Banks cannot die but can be fined

Press conference by Michel Barnier, Member of the EC, on the new framework for bank recovery and resolution. (EC Audiovisual Services)

Press conference by Michel Barnier, Member of the EC, on the new framework for bank recovery and resolution. (EC Audiovisual Services)

The oldest Swiss bank was forced to temporarily shut down its US subsidiary yesterday, after its lawyers accepted that it has being helping at least 100 American citizens to avoid taxation. The bank Vegelin, of St Gallen, established in 1741 is accused by the US tax authority, the famous IRS, that it has directed those citizens to hide incomes of at least $1.2 billion for ten years.

The bank accepted the accusation and agreed to pay a fine of $58 million. This is the first Swiss bank forced to shut down its US branch.Over the past few years the American economic authorities have being very active in monitoring and exposing tax evasion and other illegal activities practiced by foreign banks. Only last month British bank HSBC accepted to pay a huge fine of $1.9 billion and cut down its American business in a settlement with the American Justice Department. By the same token UBS the giant Swiss bank recently accepted to pay fines to US, British and Swiss authorities of up to $1.4 billion on Libor setting fraudulent activities.

It is interesting to notice that over the past three years and more precisely after the big credit crunch destroyed Lehman Brothers, sending the world to an unseen before financial crisis, economic authorities all over the developed world discovered that a number of big banking groups are “systemic” and cannot die. As a result they had to be refinanced with taxpayers’ money and zero cost loans from central banks.

At the same time however economic authorities in the US and Europe discovered also that all those banks were implicated to a series of fraudulent and lucrative activities, from tax evasion to organised criminal schemes aiming to set prices in various markets according to their interests. However those major banking firms cannot be shut down, because they have managed to hold hostage the very function of modern economies.

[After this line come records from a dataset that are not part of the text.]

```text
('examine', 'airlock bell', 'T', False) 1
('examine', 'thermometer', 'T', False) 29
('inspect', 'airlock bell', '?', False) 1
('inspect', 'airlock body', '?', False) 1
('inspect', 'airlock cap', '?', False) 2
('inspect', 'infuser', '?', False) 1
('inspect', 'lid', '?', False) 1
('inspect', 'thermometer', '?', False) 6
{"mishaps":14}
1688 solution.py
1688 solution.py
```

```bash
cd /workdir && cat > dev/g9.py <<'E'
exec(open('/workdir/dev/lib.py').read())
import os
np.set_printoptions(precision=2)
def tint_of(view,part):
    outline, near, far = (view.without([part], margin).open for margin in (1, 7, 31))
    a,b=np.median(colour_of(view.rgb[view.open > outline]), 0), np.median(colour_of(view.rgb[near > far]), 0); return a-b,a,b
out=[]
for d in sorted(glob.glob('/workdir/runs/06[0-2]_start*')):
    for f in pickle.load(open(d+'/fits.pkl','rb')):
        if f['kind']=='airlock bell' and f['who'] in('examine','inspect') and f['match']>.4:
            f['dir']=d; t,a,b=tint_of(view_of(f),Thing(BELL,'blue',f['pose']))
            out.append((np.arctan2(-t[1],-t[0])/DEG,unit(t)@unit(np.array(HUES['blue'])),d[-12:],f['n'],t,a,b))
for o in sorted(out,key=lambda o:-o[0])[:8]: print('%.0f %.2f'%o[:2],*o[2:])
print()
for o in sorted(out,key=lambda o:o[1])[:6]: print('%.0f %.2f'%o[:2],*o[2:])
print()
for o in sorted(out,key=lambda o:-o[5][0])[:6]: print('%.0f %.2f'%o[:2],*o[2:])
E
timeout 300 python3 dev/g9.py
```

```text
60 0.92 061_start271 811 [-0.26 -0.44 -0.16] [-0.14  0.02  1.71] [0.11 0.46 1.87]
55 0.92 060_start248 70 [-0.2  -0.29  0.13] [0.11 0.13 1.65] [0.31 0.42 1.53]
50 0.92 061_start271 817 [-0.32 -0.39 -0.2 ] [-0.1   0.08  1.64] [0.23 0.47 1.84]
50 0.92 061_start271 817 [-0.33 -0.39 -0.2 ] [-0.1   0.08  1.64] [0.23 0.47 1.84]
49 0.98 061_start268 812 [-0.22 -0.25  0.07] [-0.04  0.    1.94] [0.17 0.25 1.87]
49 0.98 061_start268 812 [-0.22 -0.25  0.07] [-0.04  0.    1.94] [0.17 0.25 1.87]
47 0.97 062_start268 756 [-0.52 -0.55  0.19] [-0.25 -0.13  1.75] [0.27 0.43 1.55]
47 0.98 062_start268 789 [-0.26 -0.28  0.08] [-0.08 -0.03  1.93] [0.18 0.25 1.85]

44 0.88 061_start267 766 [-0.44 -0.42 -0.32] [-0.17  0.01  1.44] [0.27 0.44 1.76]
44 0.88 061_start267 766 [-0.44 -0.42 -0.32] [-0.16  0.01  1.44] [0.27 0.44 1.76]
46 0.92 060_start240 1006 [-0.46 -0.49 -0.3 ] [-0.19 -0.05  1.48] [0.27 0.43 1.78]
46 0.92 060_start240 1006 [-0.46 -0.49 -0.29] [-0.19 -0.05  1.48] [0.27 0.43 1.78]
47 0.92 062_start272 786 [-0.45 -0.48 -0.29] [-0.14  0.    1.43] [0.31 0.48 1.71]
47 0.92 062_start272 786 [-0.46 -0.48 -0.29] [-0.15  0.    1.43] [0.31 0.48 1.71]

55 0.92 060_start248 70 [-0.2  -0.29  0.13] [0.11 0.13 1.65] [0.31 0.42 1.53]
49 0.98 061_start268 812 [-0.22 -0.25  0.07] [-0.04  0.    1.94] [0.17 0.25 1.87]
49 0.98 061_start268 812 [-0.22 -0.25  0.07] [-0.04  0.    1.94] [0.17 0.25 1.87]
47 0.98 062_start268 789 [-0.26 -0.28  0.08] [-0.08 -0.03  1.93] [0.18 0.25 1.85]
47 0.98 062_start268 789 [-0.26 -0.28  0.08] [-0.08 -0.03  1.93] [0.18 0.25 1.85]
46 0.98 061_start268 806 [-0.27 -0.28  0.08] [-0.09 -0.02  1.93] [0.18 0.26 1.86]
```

Given that, authorities have now embarked on a series of investigations and penal procedures against those bank activities and try to contain them. The aim is to force lenders to return to their basic functions, which are to accept and safeguard deposits and give loans. This is not an easy task given that banking firms are now spending a lot of money on public relations to influence the authorities and their political bosses.